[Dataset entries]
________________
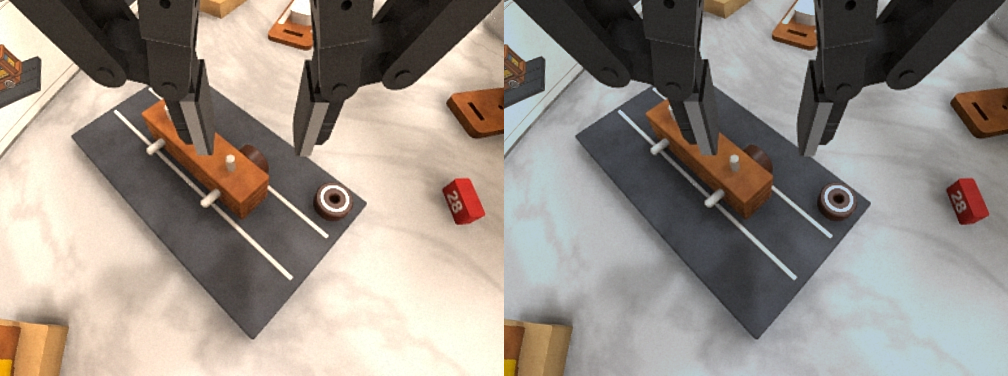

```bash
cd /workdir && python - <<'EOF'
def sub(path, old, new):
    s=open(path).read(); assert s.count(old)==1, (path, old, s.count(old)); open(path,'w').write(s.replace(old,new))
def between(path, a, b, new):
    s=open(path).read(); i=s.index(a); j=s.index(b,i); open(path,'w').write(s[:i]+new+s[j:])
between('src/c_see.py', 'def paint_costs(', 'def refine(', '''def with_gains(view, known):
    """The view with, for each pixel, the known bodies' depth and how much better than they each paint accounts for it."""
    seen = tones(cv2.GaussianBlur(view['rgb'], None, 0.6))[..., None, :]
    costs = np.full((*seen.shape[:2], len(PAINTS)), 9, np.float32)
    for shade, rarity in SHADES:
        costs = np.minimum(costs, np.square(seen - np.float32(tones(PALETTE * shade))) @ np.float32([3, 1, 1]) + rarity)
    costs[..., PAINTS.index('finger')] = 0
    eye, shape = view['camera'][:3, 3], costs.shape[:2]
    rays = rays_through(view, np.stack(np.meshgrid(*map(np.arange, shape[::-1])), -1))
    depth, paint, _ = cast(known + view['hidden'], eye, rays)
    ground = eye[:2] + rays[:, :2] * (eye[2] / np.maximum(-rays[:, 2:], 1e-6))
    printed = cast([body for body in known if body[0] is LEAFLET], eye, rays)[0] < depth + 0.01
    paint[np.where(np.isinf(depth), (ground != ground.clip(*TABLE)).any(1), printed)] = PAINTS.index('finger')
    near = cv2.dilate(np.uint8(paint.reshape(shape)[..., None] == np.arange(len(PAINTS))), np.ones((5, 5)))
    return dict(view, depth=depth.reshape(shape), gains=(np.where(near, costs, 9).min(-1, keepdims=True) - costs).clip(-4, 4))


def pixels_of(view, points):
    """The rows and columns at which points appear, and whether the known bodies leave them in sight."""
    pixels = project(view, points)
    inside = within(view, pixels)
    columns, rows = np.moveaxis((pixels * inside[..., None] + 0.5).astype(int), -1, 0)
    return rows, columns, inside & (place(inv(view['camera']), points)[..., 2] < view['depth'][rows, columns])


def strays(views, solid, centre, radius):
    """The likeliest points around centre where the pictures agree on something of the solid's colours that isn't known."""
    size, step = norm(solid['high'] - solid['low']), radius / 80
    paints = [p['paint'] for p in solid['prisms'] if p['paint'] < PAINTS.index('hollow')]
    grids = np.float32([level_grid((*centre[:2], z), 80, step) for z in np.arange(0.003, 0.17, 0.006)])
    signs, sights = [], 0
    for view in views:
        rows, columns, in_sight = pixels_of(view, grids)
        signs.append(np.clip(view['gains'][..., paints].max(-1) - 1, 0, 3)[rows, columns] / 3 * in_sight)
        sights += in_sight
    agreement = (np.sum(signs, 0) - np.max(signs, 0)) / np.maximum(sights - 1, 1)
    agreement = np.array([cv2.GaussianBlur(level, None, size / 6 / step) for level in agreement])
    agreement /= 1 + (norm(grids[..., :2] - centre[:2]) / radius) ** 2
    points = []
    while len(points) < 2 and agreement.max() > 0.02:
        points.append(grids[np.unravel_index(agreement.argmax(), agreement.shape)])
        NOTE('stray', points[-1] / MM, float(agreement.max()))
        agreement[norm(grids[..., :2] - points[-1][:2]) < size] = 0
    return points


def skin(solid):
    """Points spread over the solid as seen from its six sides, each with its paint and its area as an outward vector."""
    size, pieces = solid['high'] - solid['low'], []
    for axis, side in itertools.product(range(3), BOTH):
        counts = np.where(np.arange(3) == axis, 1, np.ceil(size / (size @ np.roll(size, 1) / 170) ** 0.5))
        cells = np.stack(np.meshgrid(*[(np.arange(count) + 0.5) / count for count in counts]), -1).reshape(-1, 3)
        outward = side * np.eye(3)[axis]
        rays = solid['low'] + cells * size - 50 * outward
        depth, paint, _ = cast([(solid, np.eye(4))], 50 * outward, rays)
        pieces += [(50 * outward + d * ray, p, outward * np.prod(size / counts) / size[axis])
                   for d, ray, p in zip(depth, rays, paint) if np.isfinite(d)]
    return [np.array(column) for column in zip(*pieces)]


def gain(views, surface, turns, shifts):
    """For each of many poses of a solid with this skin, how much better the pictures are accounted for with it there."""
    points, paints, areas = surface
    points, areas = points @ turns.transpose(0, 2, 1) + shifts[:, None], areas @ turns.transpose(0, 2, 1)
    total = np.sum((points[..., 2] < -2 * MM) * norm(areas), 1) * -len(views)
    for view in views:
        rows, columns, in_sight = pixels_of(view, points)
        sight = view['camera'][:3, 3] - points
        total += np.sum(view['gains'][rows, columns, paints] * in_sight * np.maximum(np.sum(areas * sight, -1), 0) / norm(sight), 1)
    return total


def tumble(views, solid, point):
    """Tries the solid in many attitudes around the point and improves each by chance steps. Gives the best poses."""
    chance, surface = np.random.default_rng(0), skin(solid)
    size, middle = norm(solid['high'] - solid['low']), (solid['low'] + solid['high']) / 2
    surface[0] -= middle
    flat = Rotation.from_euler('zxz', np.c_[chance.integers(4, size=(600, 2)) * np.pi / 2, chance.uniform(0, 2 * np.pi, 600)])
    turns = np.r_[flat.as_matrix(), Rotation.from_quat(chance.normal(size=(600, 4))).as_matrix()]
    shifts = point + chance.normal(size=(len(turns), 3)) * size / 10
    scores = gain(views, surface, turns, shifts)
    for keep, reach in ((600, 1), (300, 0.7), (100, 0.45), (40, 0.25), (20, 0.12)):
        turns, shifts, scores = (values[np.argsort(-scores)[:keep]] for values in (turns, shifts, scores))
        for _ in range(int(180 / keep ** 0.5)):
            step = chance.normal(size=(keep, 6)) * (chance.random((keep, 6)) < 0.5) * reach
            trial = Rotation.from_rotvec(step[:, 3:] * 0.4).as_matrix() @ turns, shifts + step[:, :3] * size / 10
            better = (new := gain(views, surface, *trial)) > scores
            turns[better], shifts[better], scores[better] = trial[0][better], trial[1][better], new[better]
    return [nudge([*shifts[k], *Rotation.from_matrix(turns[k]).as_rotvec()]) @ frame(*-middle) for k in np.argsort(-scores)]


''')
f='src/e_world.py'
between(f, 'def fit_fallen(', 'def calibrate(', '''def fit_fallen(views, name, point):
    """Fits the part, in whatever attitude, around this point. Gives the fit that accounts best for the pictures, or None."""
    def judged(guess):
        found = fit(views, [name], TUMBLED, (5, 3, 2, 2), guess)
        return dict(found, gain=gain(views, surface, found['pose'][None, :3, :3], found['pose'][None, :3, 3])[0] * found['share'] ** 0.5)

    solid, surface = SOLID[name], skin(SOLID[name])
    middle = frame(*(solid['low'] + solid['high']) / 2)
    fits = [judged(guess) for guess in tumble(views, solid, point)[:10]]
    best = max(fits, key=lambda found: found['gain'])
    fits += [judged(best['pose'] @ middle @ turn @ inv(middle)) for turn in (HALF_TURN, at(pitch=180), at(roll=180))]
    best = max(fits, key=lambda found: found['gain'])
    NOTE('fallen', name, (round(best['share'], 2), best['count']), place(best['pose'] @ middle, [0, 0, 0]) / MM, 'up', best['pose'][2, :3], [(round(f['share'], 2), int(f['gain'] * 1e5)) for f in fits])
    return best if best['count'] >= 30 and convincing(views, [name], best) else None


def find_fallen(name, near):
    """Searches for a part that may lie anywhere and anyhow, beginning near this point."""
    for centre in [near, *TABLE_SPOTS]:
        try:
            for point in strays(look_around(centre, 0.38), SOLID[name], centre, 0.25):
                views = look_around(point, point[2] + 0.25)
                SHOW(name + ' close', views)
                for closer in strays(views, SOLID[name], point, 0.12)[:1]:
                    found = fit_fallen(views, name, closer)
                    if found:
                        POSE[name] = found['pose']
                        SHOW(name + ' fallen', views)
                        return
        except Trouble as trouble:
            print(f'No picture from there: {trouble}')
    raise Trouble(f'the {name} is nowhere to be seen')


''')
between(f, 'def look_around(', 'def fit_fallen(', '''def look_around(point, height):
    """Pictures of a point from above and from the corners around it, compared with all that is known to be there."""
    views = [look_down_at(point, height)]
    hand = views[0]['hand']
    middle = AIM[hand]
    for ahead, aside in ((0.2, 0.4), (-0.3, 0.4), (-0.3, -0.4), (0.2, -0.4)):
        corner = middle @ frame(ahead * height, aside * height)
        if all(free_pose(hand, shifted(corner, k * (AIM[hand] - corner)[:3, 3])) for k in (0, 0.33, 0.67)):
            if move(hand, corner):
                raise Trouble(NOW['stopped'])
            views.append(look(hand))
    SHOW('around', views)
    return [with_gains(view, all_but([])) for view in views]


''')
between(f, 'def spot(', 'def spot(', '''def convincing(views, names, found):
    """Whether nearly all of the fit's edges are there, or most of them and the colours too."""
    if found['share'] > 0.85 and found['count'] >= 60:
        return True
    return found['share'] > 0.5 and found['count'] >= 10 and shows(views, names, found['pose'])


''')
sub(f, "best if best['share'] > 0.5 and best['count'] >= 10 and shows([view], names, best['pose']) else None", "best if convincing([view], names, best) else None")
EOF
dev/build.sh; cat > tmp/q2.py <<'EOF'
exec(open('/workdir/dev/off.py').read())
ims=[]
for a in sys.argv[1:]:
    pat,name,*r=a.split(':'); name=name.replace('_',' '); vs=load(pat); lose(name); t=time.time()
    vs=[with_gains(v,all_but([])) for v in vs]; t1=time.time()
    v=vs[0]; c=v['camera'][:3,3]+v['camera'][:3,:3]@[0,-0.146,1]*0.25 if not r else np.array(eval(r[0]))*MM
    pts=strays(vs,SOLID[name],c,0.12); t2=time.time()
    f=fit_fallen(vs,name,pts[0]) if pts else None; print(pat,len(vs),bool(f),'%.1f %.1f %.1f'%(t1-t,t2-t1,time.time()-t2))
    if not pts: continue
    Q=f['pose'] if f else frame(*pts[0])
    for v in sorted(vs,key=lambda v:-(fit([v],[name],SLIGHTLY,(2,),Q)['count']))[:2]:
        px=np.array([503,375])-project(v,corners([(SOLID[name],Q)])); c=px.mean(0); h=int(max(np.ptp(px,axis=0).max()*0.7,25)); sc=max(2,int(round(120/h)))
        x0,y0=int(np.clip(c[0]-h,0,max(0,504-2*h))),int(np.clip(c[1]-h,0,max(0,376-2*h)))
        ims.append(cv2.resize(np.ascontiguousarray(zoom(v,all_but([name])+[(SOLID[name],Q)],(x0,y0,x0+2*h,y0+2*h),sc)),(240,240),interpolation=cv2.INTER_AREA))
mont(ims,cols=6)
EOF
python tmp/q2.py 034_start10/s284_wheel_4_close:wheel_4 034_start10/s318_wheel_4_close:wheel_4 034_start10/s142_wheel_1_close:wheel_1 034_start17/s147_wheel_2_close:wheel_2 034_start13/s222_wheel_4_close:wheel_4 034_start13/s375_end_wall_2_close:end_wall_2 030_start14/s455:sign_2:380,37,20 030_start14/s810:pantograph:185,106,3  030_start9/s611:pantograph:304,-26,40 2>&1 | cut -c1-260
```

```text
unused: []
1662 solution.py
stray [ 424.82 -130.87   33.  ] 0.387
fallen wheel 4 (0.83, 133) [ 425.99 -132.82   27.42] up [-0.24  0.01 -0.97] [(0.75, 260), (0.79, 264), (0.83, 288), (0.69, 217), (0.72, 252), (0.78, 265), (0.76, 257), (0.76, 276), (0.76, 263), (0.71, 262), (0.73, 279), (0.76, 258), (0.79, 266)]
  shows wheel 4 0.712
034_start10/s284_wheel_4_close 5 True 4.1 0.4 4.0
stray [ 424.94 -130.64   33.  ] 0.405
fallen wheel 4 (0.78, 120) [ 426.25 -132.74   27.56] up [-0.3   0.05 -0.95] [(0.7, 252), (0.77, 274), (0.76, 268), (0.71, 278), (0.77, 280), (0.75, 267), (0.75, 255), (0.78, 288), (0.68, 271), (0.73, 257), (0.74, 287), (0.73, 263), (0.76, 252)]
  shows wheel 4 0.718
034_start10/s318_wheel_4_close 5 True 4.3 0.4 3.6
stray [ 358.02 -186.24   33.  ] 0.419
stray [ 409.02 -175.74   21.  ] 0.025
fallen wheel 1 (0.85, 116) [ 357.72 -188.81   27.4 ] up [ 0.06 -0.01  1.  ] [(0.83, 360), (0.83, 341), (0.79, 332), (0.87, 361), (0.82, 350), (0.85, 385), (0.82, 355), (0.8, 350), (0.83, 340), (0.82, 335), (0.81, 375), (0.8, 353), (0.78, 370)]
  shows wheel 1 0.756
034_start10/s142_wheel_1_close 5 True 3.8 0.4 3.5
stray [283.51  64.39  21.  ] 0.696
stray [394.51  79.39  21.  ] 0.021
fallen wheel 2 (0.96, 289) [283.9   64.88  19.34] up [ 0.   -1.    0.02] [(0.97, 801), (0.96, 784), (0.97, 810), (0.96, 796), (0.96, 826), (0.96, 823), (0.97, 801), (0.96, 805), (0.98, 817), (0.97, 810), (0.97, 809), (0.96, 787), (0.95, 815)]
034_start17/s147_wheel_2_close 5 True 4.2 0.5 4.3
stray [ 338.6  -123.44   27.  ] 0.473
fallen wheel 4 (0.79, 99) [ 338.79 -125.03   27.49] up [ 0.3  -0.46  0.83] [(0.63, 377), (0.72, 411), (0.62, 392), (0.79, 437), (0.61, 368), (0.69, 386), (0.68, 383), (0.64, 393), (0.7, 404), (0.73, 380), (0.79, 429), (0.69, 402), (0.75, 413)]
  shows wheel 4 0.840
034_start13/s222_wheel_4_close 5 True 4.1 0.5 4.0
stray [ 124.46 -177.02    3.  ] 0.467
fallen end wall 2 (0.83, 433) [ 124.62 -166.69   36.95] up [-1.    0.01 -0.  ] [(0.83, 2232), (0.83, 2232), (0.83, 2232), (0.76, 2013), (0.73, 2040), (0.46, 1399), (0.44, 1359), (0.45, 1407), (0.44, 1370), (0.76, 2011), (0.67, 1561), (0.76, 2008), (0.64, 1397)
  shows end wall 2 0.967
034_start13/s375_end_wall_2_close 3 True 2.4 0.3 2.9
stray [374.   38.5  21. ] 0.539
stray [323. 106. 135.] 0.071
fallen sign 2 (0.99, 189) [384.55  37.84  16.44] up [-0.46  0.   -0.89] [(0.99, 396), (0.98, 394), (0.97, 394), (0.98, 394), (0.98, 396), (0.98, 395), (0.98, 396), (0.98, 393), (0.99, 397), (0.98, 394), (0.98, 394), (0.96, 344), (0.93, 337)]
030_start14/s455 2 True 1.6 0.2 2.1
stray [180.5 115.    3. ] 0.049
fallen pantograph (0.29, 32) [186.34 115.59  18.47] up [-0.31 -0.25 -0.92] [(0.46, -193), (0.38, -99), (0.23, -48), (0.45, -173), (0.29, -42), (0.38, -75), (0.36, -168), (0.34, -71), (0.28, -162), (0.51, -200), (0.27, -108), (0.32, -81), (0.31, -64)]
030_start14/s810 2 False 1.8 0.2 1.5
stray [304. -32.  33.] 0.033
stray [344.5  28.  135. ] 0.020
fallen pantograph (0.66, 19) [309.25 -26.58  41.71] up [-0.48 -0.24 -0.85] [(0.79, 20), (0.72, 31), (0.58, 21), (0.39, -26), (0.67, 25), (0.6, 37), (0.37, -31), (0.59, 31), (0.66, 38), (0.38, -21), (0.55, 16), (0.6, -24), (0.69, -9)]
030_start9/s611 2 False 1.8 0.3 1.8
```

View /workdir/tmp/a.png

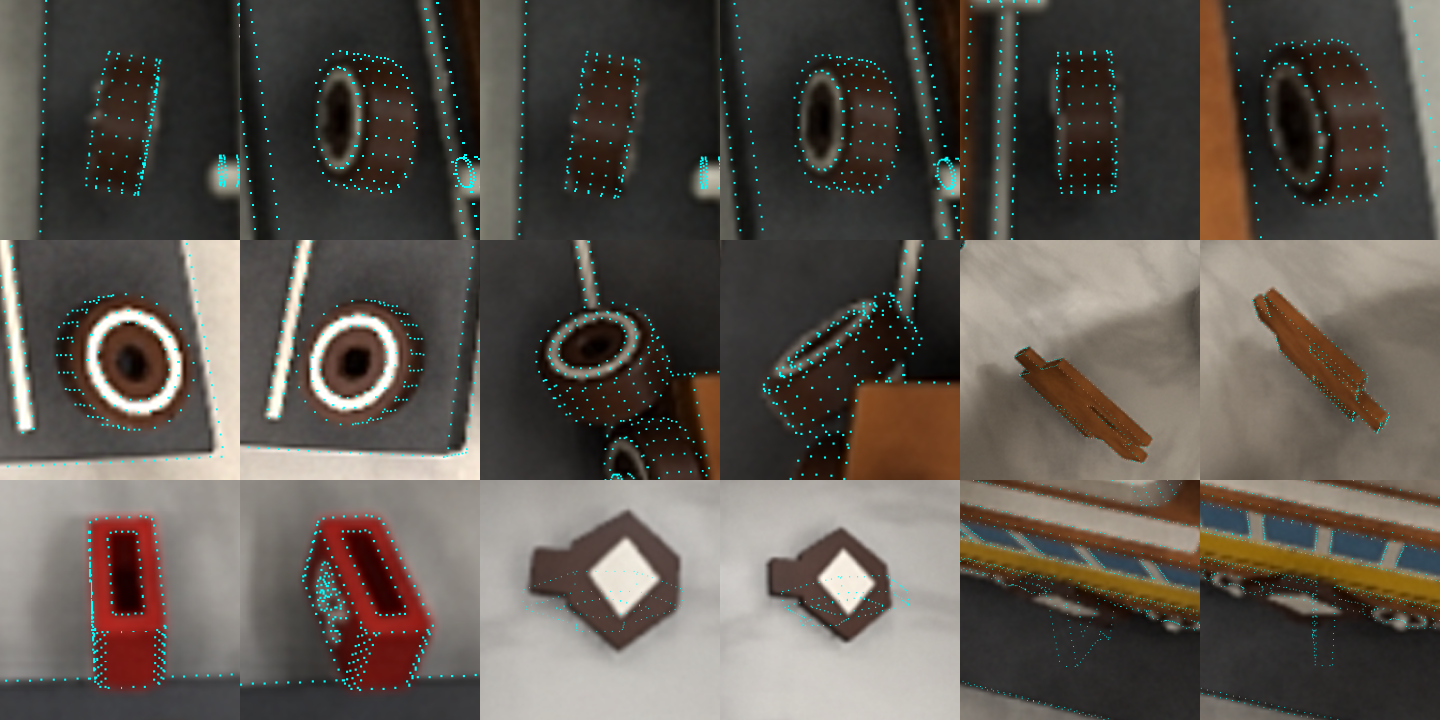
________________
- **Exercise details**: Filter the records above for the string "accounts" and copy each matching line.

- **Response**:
    """The view with, for each pixel, the known bodies' depth and how much better than they each paint accounts for it."""
    """Fits the part, in whatever attitude, around this point. Gives the fit that accounts best for the pictures, or None."""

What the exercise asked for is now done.